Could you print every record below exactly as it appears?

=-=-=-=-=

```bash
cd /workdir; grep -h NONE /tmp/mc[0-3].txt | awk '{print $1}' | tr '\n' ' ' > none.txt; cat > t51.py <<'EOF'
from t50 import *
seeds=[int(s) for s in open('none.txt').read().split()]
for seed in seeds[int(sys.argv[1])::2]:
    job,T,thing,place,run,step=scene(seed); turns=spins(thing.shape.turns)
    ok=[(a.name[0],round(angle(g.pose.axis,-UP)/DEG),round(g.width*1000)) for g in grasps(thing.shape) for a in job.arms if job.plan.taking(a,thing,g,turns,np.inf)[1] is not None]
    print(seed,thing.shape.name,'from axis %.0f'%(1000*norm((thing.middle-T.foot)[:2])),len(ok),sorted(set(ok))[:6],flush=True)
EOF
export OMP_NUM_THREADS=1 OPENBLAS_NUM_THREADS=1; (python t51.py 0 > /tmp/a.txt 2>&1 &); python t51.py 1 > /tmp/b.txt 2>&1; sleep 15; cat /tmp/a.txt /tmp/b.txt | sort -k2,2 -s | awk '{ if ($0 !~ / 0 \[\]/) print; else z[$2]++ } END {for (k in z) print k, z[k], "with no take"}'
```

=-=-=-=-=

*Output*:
```bash
cd /workdir; grep -h NONE /tmp/mc[0-3].txt | awk '{print $1}' | tr '\n' ' ' > none.txt; cat > t51.py <<'EOF'
from t50 import *
seeds=[int(s) for s in open('none.txt').read().split()]
for seed in seeds[int(sys.argv[1])::2]:
    job,T,thing,place,run,step=scene(seed); turns=spins(thing.shape.turns)
    ok=[(a.name[0],round(angle(g.pose.axis,-UP)/DEG),round(g.width*1000)) for g in grasps(thing.shape) for a in job.arms if job.plan.taking(a,thing,g,turns,np.inf)[1] is not None]
    print(seed,thing.shape.name,'from axis %.0f'%(1000*norm((thing.middle-T.foot)[:2])),len(ok),sorted(set(ok))[:6],flush=True)
EOF
export OMP_NUM_THREADS=1 OPENBLAS_NUM_THREADS=1; (python t51.py 0 > /tmp/a.txt 2>&1 &); python t51.py 1 > /tmp/b.txt 2>&1; sleep 15; cat /tmp/a.txt /tmp/b.txt | sort -k2,2 -s | awk '{ if ($0 !~ / 0 \[\]/) print; else z[$2]++ } END {for (k in z) print k, z[k], "with no take"}'
```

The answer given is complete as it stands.